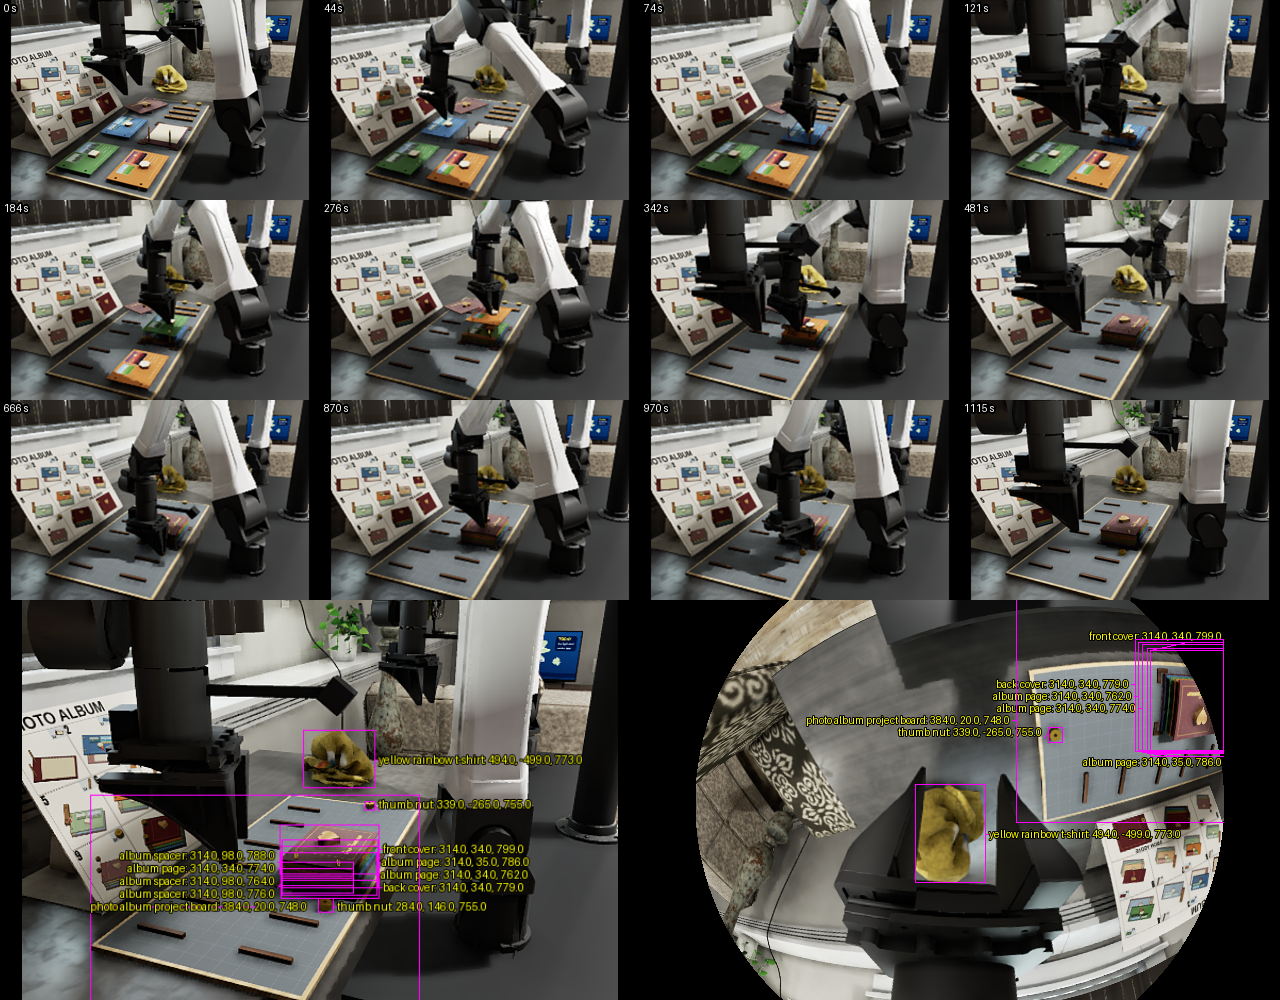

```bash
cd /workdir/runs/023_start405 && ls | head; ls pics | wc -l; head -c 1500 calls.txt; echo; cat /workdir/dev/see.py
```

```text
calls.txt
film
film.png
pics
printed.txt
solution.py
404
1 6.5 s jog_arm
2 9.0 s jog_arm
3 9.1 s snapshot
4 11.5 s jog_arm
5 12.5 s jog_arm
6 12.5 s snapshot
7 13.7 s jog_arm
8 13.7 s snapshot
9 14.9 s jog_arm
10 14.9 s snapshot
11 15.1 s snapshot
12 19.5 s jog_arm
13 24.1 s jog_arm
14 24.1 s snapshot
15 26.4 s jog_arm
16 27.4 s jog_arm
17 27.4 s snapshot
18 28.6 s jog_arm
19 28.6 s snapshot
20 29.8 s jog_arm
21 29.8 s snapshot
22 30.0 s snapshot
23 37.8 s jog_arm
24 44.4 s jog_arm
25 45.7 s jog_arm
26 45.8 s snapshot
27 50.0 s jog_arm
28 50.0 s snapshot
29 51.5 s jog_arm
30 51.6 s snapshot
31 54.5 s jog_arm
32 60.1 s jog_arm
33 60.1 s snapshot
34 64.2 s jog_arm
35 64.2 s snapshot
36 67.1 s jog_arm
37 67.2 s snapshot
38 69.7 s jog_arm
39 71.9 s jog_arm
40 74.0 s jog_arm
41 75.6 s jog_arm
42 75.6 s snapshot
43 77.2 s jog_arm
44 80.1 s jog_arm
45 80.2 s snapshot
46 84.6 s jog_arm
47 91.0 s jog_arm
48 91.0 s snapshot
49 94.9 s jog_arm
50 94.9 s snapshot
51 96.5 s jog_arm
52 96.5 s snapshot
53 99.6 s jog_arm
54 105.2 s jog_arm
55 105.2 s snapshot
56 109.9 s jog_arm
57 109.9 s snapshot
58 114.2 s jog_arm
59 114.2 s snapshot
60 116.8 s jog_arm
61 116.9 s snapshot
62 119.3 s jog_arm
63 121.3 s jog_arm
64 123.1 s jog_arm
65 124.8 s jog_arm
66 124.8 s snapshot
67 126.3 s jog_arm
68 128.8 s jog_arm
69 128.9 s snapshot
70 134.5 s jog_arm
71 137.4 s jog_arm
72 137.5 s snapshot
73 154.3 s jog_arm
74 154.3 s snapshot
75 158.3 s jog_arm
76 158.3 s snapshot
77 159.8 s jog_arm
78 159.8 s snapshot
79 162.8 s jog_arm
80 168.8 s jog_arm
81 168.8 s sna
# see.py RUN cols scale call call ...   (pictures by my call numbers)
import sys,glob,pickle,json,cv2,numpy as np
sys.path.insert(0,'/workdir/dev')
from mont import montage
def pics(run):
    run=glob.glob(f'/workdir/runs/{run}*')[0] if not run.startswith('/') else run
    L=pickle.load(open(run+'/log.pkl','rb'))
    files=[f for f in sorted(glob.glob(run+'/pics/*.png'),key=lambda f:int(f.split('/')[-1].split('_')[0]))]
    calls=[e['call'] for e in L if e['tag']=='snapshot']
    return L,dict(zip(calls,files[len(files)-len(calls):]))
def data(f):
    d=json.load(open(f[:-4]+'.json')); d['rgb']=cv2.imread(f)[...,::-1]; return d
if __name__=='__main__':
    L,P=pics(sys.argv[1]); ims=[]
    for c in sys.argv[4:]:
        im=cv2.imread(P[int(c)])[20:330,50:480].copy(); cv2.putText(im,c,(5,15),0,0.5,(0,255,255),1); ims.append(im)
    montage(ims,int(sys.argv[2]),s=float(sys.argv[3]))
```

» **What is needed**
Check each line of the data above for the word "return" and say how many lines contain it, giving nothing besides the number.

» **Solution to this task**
2